PlamenDoychev edited this page Apr 20, 2018 · 12 revisions

There are two metric types in Abacus:

  • discrete, also known as stateless, "historical" and "log-like"
  • time-based, also known as stateful

Below you can find the characteristics of the two metric types in Abacus:

Discrete

These metrics are stateless. The usage records are submitted in a log-like manner to Abacus. When you request an aggregated result from Abacus, it goes through the history of events and performs calculations, based on the defined formulas. Discrete metrics are usually quite simple and deal with simple numbers in both measures and metrics.

Sample Discrete Metric

{
        name: 'storage',
        unit: 'GIGABYTE',
        type: 'discrete',
        meter: ((m) => new BigNumber(m.storage).div(1073741824).toNumber()),
        aggregate: ((a, prev, curr, aggTwCell, accTwCell) => new BigNumber(a || 0).add(curr).toNumber())
}

In this example, the storage value is converted from Bytes to Gigabyte by division. Then, when the end time of the current measure is between the “from” and “to” timestamps, the accumulate function returns the maximum amount of memory that has been used so far. In this case, “to” is the time until which the resource usage must be accumulated. Currently Abacus predefines the “from” and “to” times to refer to the start and end of a month. Although the dimension of the measures is predefined to contain “name” and “unit” only, they are sufficient to meter any kind of resource usage. In addition, the accumulate and aggregate functions can be used to perform different kinds of calculations.

Time-Based

Time-based metrics are stateful. Abacus stores the state of the resource instance and uses it to calculate the result on request.

The linux-container plan contains the gigabytes per hour. The usage is ongoing and grows over time.

It is important to note that time-based metrics often use compound data structures to keep track of the usage. For example, you submit the previous and the current measures of the container resource to calculate the GB/h usage.

Sample Time-Based Metric

The example basic linux container metering plan is a time-based plan. It measures memory consumption over time.

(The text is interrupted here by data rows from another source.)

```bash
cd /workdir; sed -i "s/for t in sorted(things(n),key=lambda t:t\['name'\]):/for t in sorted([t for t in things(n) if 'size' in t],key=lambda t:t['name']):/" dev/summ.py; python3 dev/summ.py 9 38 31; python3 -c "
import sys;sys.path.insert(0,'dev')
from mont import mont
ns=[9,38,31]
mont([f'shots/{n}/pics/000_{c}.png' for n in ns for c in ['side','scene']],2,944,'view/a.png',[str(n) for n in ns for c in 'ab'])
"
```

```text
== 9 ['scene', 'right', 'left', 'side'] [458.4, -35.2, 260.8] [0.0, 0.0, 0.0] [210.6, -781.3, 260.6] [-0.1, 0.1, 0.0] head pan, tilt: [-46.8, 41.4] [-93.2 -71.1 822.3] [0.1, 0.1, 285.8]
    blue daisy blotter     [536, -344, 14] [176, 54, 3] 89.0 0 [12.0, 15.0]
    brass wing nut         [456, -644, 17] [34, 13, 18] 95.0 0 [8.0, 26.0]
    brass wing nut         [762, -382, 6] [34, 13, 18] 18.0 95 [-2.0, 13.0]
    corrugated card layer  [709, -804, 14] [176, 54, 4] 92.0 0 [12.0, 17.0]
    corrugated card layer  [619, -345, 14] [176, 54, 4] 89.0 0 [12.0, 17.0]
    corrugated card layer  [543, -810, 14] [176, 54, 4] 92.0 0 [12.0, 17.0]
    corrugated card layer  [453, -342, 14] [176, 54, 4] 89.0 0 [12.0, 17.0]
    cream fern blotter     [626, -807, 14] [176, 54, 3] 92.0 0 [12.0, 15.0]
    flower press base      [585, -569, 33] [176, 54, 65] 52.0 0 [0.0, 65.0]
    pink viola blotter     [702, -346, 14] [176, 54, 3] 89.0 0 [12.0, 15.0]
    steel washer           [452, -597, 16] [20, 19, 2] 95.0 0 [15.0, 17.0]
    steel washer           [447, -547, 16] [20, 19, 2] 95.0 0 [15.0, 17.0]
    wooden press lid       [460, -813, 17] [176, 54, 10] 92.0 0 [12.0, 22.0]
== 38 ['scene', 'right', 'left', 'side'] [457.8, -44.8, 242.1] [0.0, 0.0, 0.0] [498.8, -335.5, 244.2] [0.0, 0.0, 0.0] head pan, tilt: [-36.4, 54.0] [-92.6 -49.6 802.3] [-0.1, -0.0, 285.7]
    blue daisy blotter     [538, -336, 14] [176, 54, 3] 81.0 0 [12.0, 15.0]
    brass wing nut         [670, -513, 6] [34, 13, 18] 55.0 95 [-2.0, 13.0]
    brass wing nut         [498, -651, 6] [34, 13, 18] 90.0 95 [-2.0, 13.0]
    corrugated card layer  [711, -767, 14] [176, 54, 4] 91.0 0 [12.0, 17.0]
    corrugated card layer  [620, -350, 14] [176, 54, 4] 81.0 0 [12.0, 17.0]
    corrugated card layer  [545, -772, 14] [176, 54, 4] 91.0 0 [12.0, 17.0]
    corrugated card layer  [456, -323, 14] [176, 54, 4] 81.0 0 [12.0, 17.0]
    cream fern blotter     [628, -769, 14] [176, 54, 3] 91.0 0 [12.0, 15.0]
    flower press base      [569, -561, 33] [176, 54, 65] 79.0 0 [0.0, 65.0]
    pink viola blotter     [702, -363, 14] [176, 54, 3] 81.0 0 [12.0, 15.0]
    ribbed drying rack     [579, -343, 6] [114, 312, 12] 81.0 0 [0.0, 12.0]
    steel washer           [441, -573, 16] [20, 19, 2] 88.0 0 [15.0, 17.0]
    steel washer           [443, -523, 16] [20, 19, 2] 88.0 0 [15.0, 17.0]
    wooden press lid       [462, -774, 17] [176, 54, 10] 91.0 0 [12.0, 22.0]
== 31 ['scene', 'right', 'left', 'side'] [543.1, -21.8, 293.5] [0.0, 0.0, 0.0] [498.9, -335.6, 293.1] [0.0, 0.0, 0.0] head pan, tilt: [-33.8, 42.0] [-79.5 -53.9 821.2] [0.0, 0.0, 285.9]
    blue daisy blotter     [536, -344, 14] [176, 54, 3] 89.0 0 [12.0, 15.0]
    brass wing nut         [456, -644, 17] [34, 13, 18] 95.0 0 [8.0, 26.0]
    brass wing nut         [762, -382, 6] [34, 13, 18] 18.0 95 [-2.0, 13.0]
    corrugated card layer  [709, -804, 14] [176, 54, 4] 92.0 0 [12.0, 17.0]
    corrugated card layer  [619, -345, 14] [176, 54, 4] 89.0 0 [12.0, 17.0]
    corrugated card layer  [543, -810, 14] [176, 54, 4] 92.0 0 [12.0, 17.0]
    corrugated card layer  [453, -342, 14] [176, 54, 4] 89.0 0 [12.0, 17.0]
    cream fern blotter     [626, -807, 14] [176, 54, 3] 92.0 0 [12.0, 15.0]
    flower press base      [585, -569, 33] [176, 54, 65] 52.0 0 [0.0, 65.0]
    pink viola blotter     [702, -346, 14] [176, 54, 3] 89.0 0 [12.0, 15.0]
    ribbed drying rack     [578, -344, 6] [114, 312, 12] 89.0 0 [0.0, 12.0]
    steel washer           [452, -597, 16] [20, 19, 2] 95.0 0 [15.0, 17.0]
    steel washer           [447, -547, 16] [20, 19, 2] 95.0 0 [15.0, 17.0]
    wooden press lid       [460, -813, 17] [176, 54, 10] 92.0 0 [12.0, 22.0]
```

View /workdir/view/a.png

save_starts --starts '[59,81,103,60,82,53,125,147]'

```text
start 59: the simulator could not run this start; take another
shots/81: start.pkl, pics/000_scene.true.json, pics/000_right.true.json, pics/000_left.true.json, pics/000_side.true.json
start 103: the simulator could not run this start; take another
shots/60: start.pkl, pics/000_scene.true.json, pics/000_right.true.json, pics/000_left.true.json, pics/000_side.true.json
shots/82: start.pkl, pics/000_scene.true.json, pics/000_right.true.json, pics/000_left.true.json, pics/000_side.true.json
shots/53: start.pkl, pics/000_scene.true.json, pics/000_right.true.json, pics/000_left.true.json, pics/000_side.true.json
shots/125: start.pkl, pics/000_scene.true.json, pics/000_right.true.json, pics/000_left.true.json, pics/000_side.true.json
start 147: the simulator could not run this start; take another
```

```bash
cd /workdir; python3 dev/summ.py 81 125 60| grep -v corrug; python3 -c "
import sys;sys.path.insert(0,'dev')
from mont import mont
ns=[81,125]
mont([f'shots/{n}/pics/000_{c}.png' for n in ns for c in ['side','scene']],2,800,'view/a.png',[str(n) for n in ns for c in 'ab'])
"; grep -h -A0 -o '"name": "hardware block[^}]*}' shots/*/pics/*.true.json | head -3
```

To start application A with an instance of 1 GB, a Resource Provider submits these measures:

current_running_instances: 1,
current_instance_memory: 1073741824,
previous_running_instances: 0,
previous_instance_memory: 0

To update application A with 1 instance of 1 GB to 2 instances of 2 GB, a Resource Provider submits measures:

current_running_instances: 2,
current_instance_memory: 2147483648,
previous_running_instances: 1,
previous_instance_memory: 1073741824

To stop application A, a Resource Provider submits the following measures:

current_running_instances: 0,
current_instance_memory: 0,
previous_running_instances: 2,
previous_instance_memory: 2147483648

The algorithm works like this:

  • When the application had consumed memory in the past before it was stopped (or will consume in the future after it is started), it would add negative consumption
  • When the application had not consumed memory in the past before it was started (or will not consume in the future after it is stopped), it would add positive consumption

The plan works with out-of-order data submission and guarantees correctness, given there is no missing usage submission. This basically means that the previous usage has to be submitted together with the current one.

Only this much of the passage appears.